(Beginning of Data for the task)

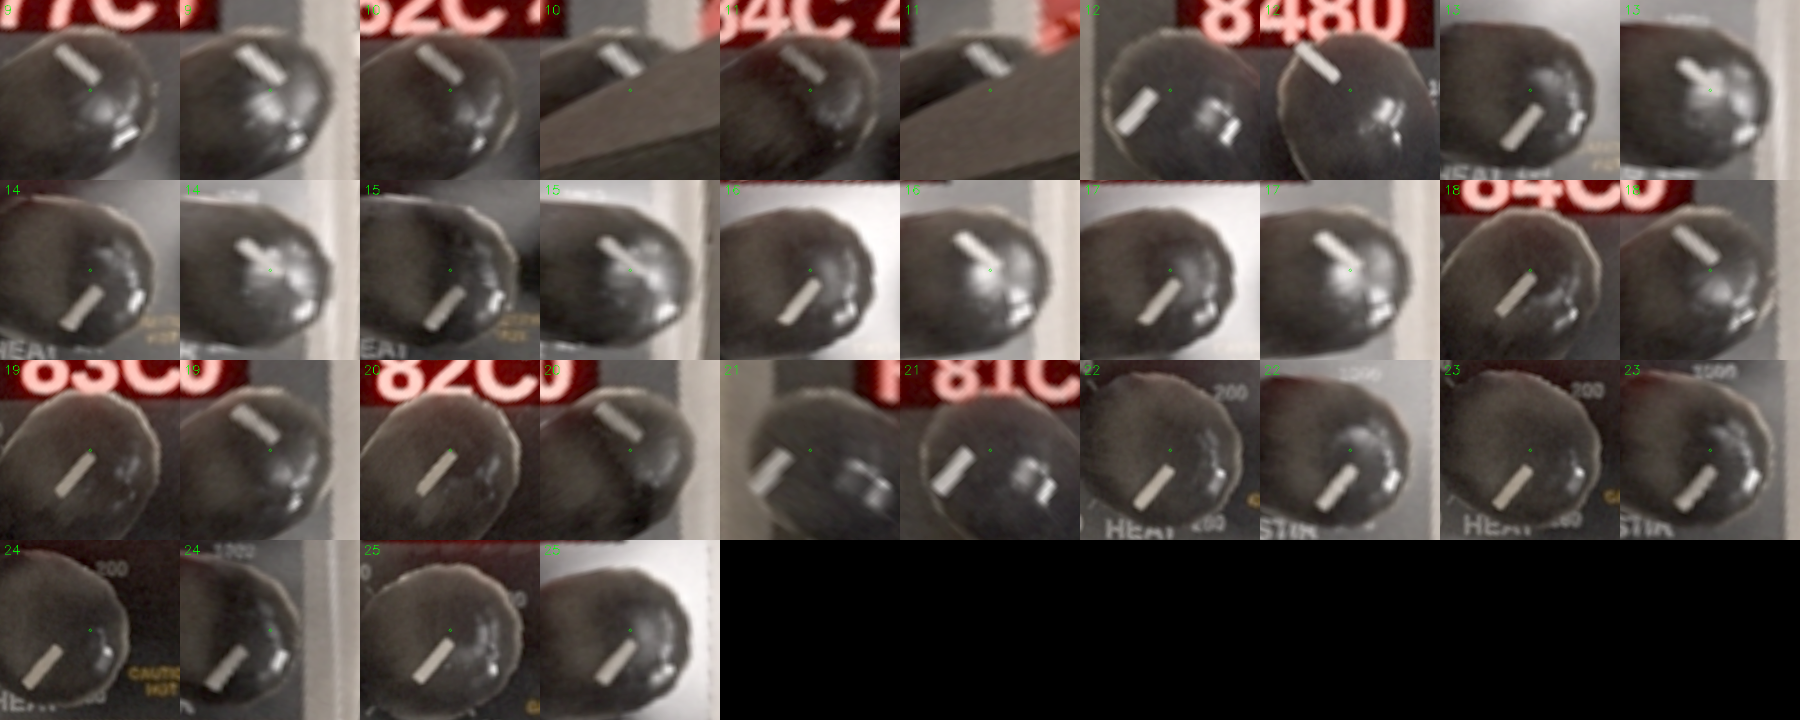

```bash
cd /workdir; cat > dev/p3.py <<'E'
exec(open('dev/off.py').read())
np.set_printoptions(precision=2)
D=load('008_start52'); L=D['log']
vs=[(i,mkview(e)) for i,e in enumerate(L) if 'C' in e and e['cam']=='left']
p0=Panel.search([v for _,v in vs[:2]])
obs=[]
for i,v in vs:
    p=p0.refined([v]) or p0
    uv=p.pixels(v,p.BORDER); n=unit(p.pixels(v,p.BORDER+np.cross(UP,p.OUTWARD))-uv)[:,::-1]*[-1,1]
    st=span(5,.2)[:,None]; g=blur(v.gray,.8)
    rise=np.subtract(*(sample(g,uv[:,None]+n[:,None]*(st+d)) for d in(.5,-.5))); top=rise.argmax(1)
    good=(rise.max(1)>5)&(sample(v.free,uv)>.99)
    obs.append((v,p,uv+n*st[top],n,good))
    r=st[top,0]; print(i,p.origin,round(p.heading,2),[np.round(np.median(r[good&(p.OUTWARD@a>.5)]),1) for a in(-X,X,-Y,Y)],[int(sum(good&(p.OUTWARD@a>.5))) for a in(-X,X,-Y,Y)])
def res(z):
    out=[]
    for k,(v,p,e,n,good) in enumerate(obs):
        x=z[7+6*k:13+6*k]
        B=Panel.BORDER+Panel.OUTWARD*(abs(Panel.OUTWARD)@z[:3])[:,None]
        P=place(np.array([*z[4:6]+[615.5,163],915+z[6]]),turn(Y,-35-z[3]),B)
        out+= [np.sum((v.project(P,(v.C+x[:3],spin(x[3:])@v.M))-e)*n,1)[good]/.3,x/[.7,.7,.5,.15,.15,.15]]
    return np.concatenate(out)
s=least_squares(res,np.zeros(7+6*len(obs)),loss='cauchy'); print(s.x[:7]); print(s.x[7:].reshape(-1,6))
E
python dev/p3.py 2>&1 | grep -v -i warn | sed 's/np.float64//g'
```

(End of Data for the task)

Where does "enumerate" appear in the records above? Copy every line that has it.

vs=[(i,mkview(e)) for i,e in enumerate(L) if 'C' in e and e['cam']=='left']
    for k,(v,p,e,n,good) in enumerate(obs):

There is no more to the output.